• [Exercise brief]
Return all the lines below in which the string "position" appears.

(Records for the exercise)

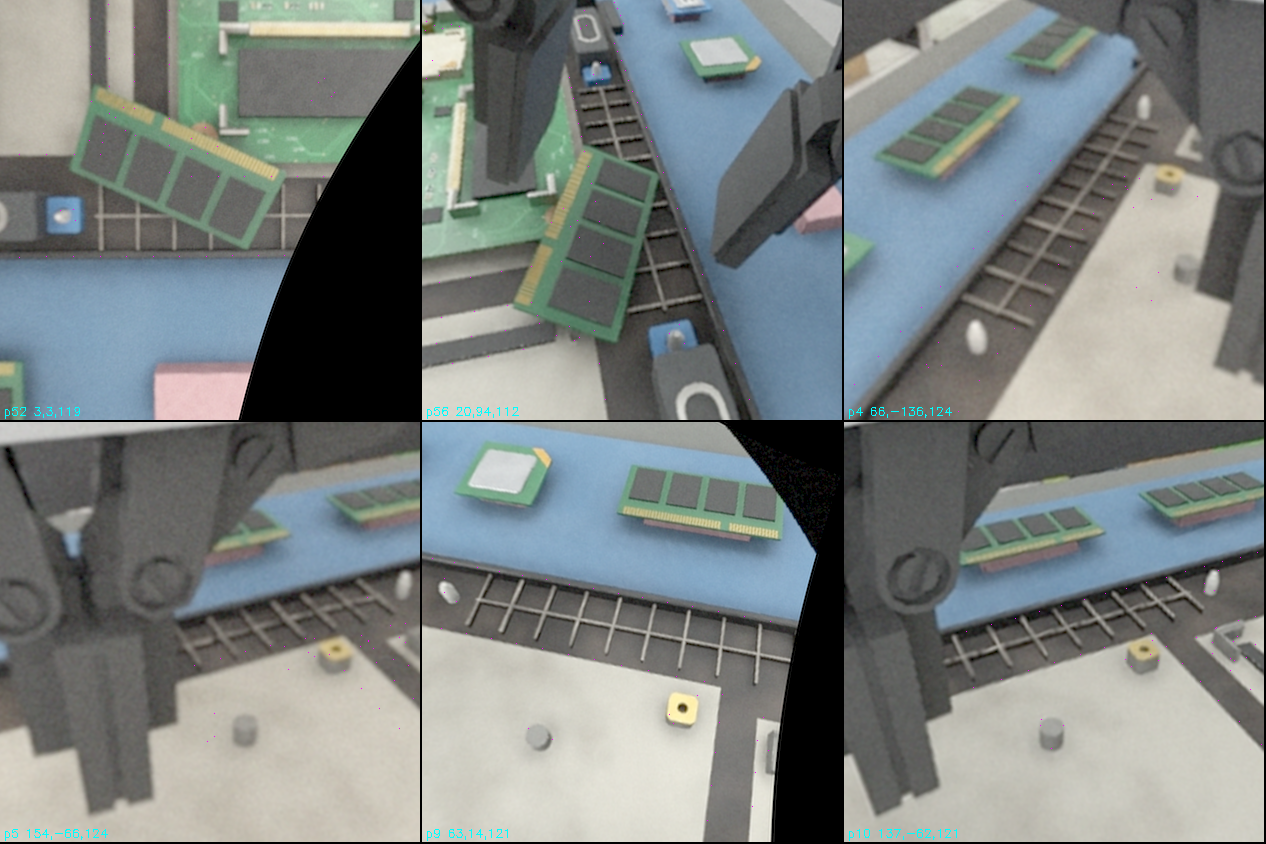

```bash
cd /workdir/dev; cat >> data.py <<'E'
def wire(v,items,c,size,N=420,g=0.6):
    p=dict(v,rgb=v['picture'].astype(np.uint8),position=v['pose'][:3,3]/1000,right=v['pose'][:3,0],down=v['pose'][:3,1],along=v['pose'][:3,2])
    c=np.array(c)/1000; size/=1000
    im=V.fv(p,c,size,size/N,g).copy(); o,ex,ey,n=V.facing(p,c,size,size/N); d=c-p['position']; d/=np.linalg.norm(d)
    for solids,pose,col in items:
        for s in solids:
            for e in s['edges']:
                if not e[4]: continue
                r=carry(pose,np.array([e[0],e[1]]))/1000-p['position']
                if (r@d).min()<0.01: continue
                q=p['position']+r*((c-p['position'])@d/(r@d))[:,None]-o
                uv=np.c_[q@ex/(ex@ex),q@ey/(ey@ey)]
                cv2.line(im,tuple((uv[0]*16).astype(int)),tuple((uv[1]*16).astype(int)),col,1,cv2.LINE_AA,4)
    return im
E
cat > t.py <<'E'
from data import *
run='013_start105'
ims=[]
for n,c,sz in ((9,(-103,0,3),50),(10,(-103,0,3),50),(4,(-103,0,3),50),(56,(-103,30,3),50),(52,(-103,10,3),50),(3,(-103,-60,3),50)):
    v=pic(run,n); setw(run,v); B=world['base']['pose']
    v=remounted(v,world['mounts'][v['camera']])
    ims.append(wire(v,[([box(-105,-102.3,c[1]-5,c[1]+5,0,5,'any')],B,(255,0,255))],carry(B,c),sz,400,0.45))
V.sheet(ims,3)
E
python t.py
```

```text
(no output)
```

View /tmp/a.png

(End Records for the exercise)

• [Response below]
    p=dict(v,rgb=v['picture'].astype(np.uint8),position=v['pose'][:3,3]/1000,right=v['pose'][:3,0],down=v['pose'][:3,1],along=v['pose'][:3,2])
    im=V.fv(p,c,size,size/N,g).copy(); o,ex,ey,n=V.facing(p,c,size,size/N); d=c-p['position']; d/=np.linalg.norm(d)
                r=carry(pose,np.array([e[0],e[1]]))/1000-p['position']
                q=p['position']+r*((c-p['position'])@d/(r@d))[:,None]-o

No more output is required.